Preshow highlights: Lil Mama is dressed like Little Bo Peep, which is a terrible, terrible idea on her part. Swizz Beatz and Eve are showing up together, though unfortunately they're not pulling up on neon-colored Japanese motorcycles surrounded by angry shirtless dudes, which does not speak well of any impending Ruff Ryders comeback. The various hosts make sure to ask every single interviewee about Britney, and the assembled stars are very nice and diplomatic about the whole thing. John Norris has been doing these things for basically as long as I've been alive, and still he somehow manages to get sadder and creepier every single year. Pharrell was nice enough to bring Clipse and Kenna along with him, though they're not allowed to do anything more than say their names into the microphone. Kanye has upped the goofiness factor once again, showing up in a tuxedo-jacket and a bow-tie with jeans and sneakers.
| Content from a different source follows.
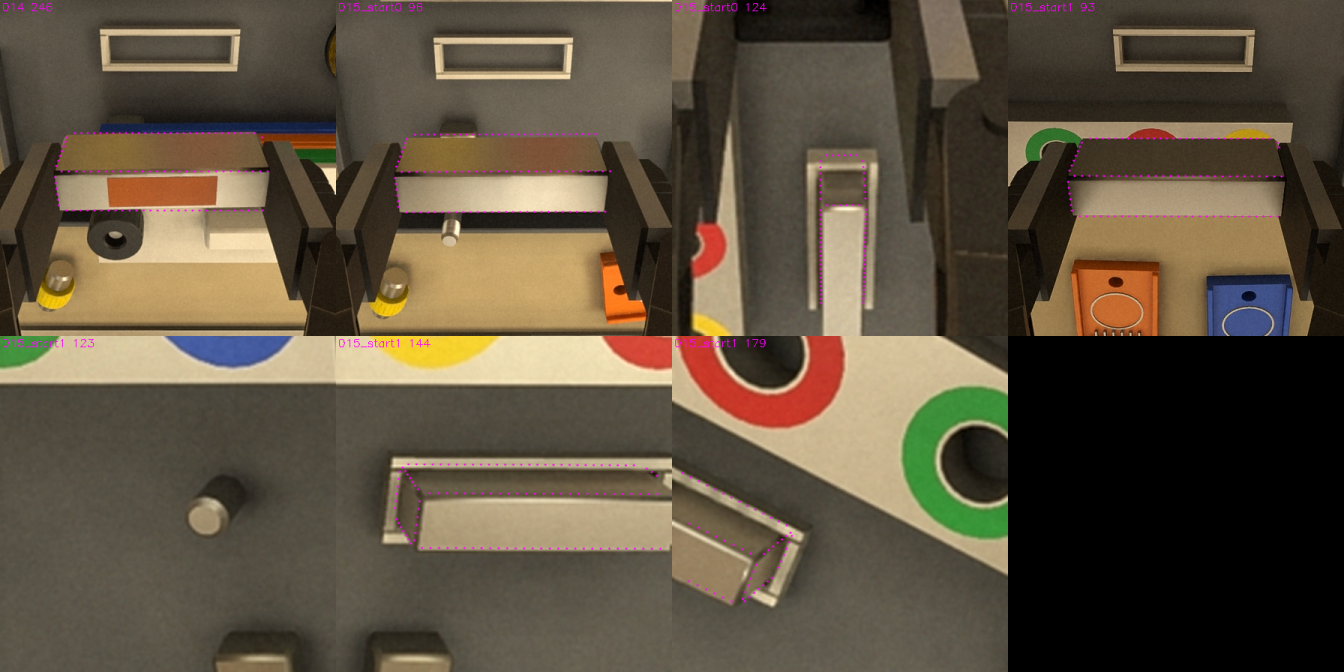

Nicole Scherzinger's preshow performance with Lil Wayne is deeply awkward and sort of funny. I want an hour of my life back.

9:01: The much-ballyhooed Britney comeback performance thankfully does not include Mindfreak Criss Angel. Unfortunately, it doesn't include a whole lot else either. Britney at least seems to be in decent shape, and she remembers all her dance steps, so there's that. And "Gimme More" is a good song, a totally professional bit of futuristic studio-pop. But Britney's somehow become a massive charisma-vacuum; her eyes look cold and dead, and she makes would-be pop-stardom look like work. In the audience, Rihanna openly laughs at Britney on-camera.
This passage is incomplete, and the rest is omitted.